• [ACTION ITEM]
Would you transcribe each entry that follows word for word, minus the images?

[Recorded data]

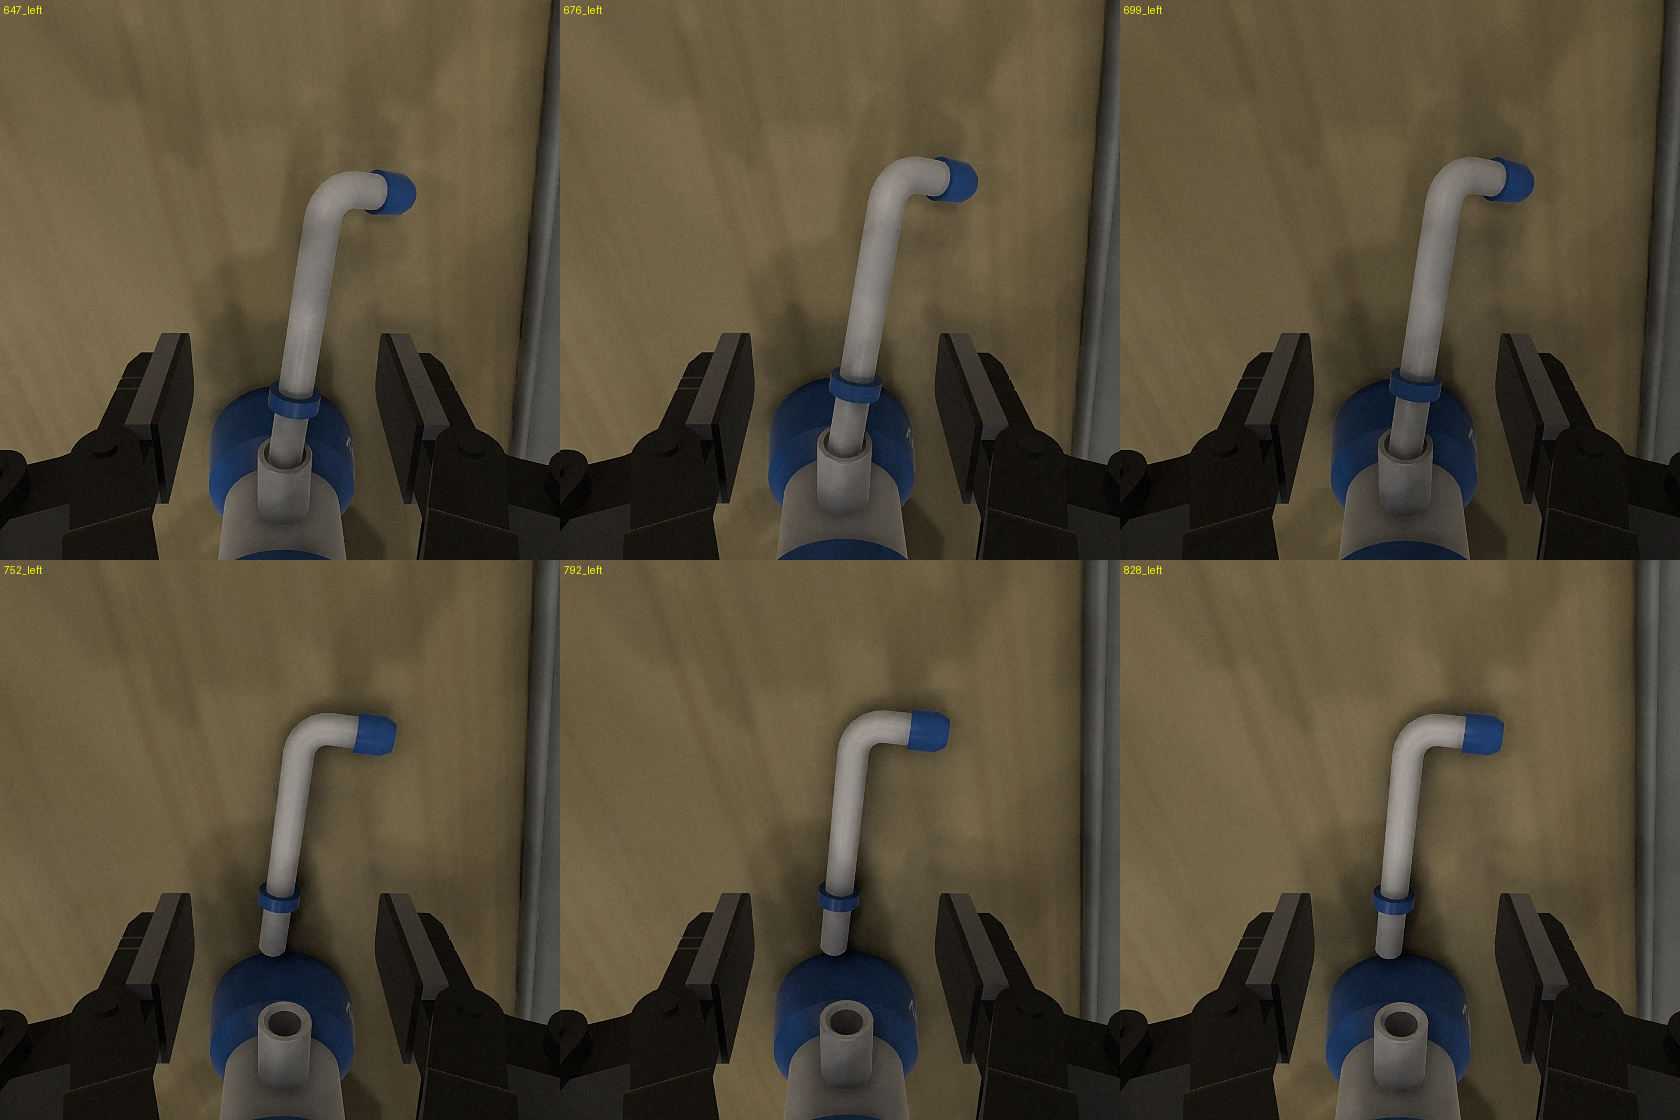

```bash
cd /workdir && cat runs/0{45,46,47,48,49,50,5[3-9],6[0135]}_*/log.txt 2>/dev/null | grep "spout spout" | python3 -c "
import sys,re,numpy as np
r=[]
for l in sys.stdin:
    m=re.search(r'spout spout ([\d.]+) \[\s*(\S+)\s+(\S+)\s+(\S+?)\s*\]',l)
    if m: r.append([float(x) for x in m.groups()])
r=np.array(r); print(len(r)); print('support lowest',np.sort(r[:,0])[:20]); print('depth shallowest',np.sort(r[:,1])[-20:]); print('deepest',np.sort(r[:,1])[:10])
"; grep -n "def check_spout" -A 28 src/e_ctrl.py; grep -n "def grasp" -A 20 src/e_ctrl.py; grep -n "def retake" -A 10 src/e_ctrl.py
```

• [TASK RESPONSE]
```bash
cd /workdir && cat runs/0{45,46,47,48,49,50,5[3-9],6[0135]}_*/log.txt 2>/dev/null | grep "spout spout" | python3 -c "
import sys,re,numpy as np
r=[]
for l in sys.stdin:
    m=re.search(r'spout spout ([\d.]+) \[\s*(\S+)\s+(\S+)\s+(\S+?)\s*\]',l)
    if m: r.append([float(x) for x in m.groups()])
r=np.array(r); print(len(r)); print('support lowest',np.sort(r[:,0])[:20]); print('depth shallowest',np.sort(r[:,1])[-20:]); print('deepest',np.sort(r[:,1])[:10])
"; grep -n "def check_spout" -A 28 src/e_ctrl.py; grep -n "def grasp" -A 20 src/e_ctrl.py; grep -n "def retake" -A 10 src/e_ctrl.py
```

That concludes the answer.